Dies führt zur Abänderung des Zwischenurteils des Berufungsgerichts (vorbehaltlich seines bereits in Rechtskraft erwachsenen abweisenden Teils) im Sinne einer Wiederherstellung des Ersturteils bezüglich des Leistungsbegehrens.

II. Soweit sich das insoweit als Rekurs zu wertende Rechtsmittel gegen den Beschluss des Berufungsgerichts wendet, mit dem dieses das erstgerichtliche Urteil zum Teil aufgehoben und dem Gericht erster Instanz eine neuerliche, nach Ergänzung des Verfahrens zu fällende Entscheidung aufgetragen ist, ist es unzulässig:

Gemäß § 519 Abs 1 Z 2 ZPO ist gegen einen Aufhebungsbeschluss des Berufungsgerichts der Rekurs nur zulässig, wenn das Berufungsgericht dabei ausgesprochen hat, dass der Rekurs an den Obersten Gerichtshof zulässig sei.
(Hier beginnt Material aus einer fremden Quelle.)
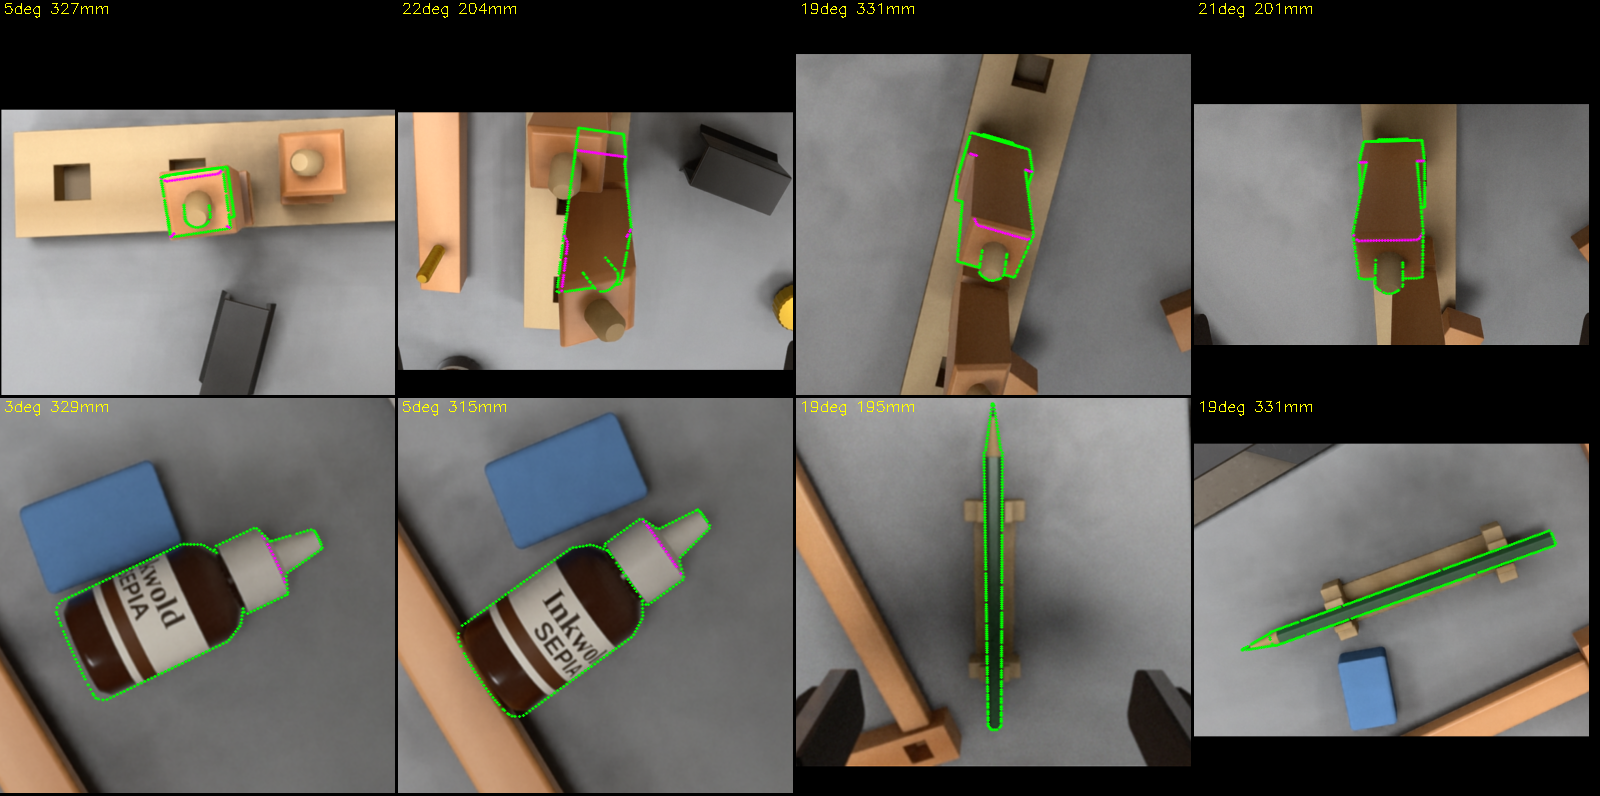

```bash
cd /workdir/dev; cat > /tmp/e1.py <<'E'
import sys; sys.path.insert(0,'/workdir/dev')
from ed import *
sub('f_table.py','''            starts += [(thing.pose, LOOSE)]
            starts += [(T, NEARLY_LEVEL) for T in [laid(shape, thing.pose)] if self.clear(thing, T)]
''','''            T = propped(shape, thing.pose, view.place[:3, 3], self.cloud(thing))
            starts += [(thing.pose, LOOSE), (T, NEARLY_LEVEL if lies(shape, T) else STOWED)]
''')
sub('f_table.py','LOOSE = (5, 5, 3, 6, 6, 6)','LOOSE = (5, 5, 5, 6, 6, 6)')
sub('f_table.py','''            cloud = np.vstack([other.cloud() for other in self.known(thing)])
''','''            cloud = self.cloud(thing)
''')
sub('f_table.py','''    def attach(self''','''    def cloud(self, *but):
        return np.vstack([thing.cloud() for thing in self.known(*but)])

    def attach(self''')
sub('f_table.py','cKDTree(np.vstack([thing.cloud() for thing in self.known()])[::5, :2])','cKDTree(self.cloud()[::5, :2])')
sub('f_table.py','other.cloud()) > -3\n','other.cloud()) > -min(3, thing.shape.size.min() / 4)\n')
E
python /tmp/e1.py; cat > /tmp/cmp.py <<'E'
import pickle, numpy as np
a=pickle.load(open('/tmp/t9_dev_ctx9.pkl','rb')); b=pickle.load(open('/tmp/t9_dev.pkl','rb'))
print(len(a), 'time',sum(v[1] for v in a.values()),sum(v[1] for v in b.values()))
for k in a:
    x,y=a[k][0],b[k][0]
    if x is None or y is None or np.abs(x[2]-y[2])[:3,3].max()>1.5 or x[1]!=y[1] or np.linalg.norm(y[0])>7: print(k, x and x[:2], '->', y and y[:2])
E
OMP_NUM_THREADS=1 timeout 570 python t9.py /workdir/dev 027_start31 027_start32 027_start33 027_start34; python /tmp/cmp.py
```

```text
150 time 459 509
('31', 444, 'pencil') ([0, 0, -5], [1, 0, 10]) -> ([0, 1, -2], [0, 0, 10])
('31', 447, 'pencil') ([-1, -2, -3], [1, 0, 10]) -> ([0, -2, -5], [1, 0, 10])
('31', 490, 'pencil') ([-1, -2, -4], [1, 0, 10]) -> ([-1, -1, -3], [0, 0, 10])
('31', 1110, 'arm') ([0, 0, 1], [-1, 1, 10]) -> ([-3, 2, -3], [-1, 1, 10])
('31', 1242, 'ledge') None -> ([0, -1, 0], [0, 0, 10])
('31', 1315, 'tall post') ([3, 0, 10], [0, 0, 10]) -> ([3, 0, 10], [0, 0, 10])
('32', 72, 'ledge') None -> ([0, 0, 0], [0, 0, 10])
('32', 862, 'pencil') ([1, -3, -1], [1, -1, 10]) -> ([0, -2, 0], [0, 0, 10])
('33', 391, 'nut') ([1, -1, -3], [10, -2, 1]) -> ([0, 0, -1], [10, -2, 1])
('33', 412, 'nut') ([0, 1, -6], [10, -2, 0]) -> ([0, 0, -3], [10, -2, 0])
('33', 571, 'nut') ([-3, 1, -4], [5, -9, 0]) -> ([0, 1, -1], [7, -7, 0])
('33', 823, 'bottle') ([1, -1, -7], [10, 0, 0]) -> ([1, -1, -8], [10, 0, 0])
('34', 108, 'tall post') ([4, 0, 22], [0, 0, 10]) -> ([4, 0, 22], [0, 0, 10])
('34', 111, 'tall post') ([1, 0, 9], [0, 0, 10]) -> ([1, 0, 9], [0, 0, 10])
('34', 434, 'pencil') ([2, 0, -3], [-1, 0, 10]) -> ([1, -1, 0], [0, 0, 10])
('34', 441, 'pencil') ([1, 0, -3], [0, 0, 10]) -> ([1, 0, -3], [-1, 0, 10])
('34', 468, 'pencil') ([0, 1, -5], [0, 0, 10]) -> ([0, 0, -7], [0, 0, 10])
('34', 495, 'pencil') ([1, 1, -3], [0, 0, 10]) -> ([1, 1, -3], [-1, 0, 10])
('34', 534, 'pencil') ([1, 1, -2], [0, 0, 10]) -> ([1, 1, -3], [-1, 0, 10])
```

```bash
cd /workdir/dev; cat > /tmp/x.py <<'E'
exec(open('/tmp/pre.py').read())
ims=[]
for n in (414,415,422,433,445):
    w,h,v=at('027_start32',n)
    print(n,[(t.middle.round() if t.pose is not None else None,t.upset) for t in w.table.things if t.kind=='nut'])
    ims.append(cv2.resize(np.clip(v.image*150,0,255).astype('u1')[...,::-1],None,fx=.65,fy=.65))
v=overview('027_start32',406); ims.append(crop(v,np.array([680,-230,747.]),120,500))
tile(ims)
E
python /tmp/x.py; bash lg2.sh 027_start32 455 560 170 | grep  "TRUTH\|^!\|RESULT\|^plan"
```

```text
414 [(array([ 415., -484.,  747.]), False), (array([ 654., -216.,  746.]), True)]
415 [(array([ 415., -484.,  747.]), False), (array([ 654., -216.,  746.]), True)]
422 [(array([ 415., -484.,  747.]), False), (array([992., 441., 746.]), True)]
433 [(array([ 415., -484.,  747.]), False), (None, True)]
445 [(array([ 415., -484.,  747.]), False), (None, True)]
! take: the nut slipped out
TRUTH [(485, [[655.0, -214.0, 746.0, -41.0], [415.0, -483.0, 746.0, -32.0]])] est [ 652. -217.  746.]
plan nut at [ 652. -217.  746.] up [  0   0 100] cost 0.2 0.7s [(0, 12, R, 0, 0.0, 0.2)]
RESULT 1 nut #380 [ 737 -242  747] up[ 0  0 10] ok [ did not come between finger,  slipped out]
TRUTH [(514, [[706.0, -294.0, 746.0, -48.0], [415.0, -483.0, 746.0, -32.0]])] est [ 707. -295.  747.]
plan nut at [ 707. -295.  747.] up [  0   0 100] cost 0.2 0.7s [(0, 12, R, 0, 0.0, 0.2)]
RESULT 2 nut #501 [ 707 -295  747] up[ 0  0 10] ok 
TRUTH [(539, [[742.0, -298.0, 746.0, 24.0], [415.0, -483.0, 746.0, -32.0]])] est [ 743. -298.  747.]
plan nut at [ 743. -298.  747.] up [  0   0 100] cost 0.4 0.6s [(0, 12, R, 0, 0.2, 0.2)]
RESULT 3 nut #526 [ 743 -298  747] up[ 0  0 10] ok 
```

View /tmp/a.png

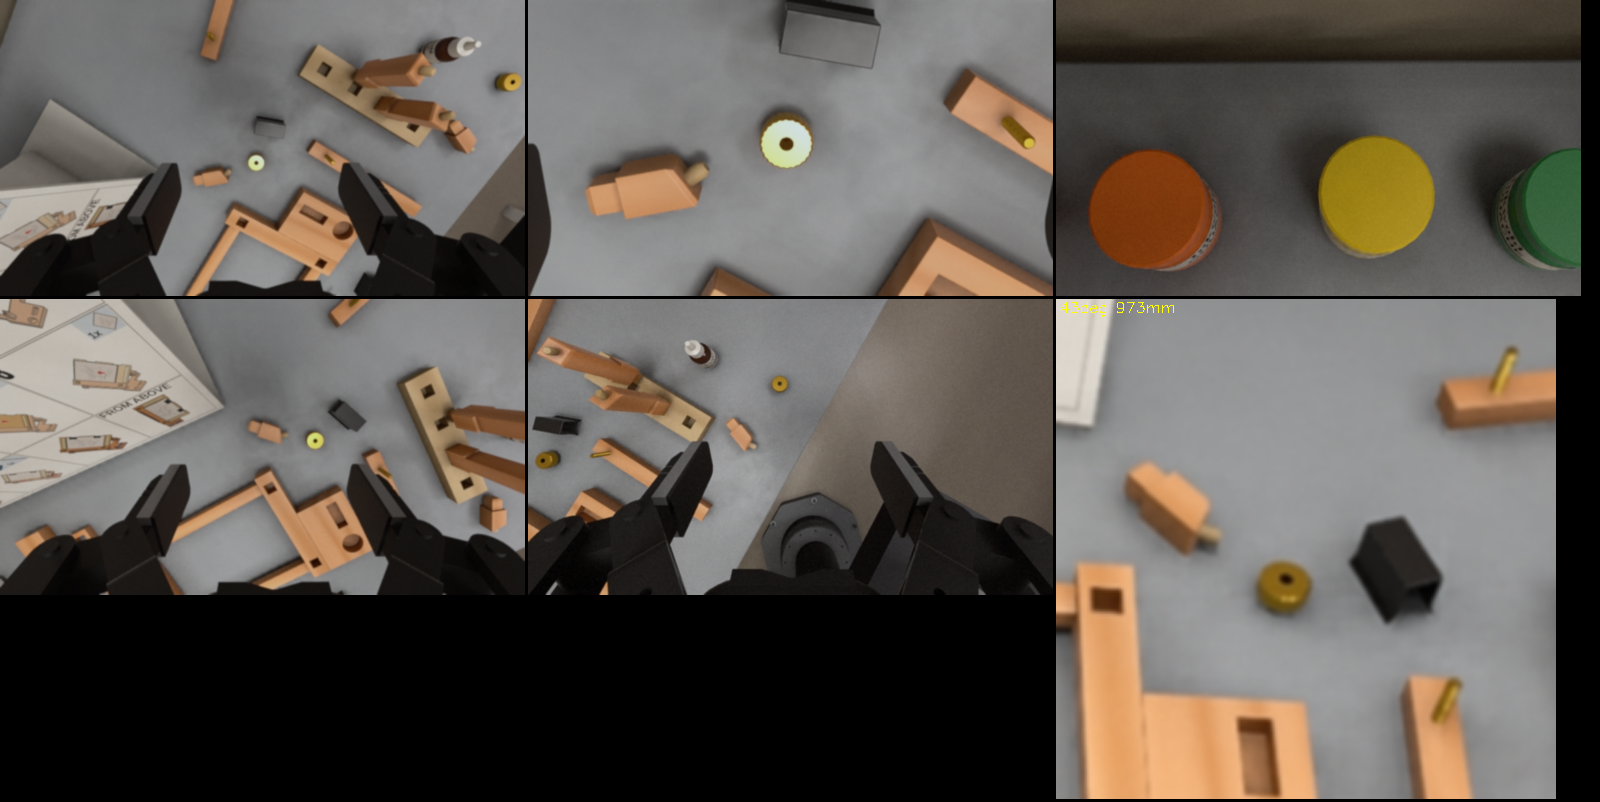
Ein derartiger Ausspruch wurde vom Berufungsgericht nicht gesetzt; dessen ungeachtet richtet sich das Rechtsmittel der Beklagten auch gegen den Aufhebungsbeschluss. Fehlt aber im Aufhebungsbeschluss des Berufungsgerichts ein Ausspruch, dass der Rekurs an den Obersten Gerichtshof zulässig sei, ist ein Rechtsmittel dagegen - auch ein außerordentlicher Rekurs - jedenfalls unzulässig ( Kodek in Rechberger 3 § 519 ZPO Rz 18; Zechner in Fasching/Konecny2 § 519 ZPO Rz 55; jeweils mwN).

Der Kostenvorbehalt beruht auf § 52 ZPO.